Kit of the Sehdaegr sat on his heels and stretched his neck, pulling at bones that had settled into stiffness. He needed something to chase away reality, and losing himself in movement seemed like the perfect escape.
While all the green space peppered throughout the corridors and sitting rooms of Sehdaegr House glistened with kept splendor, the rooftop Sword Master’s Garden remained wild and overrun. The unruliness was comforting because it was real, untouched by superficial hands. Long grass engulfed the uneven stones of the mosaic patio, while bushes and flowers fought for what little soil the weeds allowed. The trees strained toward the clear sky, nearing the end of their long lives.
Pushing his weight through his tanned hands, elbows, then shoulders, Kit straightened his lean body into a handstand. Fingers pressing into the mosaic tile, he cycled through the Master’s Motions, his muscles flexing and relaxing as his body twisted.
With each movement, he tried to hone his focus, but the chill of reading his son’s letter still clung to his flesh.
Da,
I’m going to visit your uncle in Leaeri. By the time you get this, I’ll already have left. I know you hate the place. Don’t follow. I’ll reach out once my business there is concluded.
Hope you’re well,
Kol
Kit wondered what business his son could possibly have with family he’d never met.

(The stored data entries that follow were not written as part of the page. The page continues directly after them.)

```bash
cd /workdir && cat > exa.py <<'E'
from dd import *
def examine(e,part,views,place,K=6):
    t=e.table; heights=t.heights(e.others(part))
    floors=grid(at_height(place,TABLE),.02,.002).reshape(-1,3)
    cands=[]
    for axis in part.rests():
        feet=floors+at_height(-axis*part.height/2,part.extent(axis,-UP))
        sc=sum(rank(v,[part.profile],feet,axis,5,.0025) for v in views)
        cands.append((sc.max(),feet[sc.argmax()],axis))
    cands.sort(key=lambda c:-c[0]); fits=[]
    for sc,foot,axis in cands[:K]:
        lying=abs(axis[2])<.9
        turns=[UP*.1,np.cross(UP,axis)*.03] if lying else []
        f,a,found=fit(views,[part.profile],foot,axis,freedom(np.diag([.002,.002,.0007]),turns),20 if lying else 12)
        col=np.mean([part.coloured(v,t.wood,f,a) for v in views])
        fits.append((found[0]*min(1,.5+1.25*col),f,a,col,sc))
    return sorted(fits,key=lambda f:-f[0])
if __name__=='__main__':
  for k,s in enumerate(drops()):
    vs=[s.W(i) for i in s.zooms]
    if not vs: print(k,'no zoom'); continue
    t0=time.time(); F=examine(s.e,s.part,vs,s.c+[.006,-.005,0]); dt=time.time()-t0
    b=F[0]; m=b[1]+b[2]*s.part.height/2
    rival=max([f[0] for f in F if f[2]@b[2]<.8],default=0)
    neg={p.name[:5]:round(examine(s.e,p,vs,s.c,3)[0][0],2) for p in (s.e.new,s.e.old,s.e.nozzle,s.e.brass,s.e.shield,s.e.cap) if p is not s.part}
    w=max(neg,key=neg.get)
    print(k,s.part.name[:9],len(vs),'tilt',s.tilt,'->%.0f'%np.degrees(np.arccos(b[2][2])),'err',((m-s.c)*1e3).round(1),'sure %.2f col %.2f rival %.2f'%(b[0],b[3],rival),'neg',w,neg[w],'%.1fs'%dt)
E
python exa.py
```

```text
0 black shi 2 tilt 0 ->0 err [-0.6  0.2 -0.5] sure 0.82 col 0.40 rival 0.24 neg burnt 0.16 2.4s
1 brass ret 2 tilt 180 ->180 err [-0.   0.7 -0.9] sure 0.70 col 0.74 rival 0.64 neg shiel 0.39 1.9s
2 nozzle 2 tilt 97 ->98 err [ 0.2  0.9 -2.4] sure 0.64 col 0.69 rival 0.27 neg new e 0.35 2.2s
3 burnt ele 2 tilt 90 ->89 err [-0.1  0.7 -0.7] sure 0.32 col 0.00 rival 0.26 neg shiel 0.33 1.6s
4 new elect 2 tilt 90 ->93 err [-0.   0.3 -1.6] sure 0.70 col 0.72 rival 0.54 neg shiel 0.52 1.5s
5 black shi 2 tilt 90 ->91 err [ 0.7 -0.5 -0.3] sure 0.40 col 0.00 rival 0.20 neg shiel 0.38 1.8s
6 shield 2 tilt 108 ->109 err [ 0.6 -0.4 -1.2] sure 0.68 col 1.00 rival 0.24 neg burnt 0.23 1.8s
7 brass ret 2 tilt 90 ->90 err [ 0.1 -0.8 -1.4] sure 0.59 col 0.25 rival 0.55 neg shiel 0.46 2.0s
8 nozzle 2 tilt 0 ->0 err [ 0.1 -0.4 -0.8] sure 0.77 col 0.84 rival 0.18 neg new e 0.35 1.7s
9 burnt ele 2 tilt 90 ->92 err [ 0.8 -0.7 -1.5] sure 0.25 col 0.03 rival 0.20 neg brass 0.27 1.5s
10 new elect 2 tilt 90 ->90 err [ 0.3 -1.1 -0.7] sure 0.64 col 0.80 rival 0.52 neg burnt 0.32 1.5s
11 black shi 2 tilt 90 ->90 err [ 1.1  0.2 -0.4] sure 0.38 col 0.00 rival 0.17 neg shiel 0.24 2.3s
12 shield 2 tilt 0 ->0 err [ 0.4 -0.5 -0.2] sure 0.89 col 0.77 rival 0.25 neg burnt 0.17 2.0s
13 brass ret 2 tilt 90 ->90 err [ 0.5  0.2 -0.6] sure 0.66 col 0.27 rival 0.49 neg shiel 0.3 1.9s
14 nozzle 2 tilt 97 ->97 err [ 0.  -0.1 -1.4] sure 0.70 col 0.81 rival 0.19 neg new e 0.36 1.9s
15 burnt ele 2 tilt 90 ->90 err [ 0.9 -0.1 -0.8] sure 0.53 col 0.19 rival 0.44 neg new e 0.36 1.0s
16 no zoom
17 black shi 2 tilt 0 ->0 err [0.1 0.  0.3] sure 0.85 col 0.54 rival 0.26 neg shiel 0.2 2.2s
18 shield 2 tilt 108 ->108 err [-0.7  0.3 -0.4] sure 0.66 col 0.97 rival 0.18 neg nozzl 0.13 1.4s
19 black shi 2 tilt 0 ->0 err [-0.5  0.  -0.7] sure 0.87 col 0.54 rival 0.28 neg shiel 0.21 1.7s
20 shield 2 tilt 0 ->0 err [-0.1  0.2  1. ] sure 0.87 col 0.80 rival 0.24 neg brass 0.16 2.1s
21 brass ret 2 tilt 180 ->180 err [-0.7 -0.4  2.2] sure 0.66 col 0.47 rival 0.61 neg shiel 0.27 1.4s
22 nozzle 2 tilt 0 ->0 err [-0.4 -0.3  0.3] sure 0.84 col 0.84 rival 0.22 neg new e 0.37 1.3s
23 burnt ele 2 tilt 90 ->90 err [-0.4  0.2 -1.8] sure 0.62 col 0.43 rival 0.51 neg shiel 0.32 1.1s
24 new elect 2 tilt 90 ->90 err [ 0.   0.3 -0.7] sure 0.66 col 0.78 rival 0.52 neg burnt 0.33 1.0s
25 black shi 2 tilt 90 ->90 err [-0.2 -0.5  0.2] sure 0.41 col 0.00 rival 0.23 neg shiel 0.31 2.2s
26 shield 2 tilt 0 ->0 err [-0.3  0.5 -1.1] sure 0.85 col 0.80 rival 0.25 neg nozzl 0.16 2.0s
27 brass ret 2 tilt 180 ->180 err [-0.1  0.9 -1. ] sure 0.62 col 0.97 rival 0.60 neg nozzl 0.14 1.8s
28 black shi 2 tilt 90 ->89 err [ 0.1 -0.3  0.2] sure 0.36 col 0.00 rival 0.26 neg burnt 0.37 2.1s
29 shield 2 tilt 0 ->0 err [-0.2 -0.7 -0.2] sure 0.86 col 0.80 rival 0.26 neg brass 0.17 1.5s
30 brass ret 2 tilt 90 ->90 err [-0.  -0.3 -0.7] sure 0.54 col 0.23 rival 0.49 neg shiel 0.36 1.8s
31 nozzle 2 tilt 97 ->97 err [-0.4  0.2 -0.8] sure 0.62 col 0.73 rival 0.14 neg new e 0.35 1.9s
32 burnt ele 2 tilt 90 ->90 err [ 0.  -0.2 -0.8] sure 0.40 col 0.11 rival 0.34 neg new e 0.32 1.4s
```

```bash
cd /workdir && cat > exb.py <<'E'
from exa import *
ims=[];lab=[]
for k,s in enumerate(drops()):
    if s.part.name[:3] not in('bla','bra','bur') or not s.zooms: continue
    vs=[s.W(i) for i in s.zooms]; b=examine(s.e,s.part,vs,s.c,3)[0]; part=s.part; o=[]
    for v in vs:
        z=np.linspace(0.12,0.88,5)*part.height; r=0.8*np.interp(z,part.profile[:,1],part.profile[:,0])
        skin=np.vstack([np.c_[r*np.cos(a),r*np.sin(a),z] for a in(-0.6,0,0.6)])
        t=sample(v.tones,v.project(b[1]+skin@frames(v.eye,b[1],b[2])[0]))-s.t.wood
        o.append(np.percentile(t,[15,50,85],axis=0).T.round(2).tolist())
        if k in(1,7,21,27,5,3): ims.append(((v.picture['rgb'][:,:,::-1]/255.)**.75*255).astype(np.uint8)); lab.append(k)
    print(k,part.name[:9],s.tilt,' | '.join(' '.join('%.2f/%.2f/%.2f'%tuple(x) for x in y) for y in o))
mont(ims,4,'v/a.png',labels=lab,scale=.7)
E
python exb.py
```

When the continent’s last kingdom, Daen, had become too dangerous for them, Kol insisted he and Kit flee to a nation of the Aris Alliance and start a new life. Kit had no intention of ever returning to the nation Camdyn, the place he’d lived in briefly as a child, but he’d agreed a different nation would do. As usual, his son didn’t listen. Mere days after Kit agreed to leave Daen, he’d received that letter.
So, Kit had crossed the gulf and desert to reach the city he had sworn never to set foot in again. Exhausted and desperate, but wearing his finest clothes and legendary blades, Kit had arrived at Sehdaegr House to confront his uncle. A servant had then promptly led him to the guest chambers where a ryke—infantryman—stood guard.
After several arguments and a flash of Kit’s swords, the guard admitted that Niraem was away on business and would return soon.
That was two days ago.
According to the servants, Kol hadn’t arrived yet, which was strange because he’d left several days before him. At the time of his letter, Kol had lived several miles away, but it wasn’t that much longer of a journey. Whenever Kol did arrive, Niraem would likely shove him into the same garish room as Kit, so he would ask him about his business then.
Blood pooling in his head, Kit slowly folded in on himself until his feet touched stone.
Kit sprang backward, legs fanning through the air. When he landed in a crouch, his muscles tried to launch him forward to attack as they always did. He breathed through the urge.
My mind controls my body, not the other way around.
For the dozenth time, Kit gazed past the house’s fence. Leaeri, the largest city in Camdyn, stretched out below him, the red and gray domes and mansard roofs like hills clustered in the desert. A tall curtain wall encircled the maze of sandstone streets, and an invisible energy sheen spread out above it all to protect against an otherwise brutal sun.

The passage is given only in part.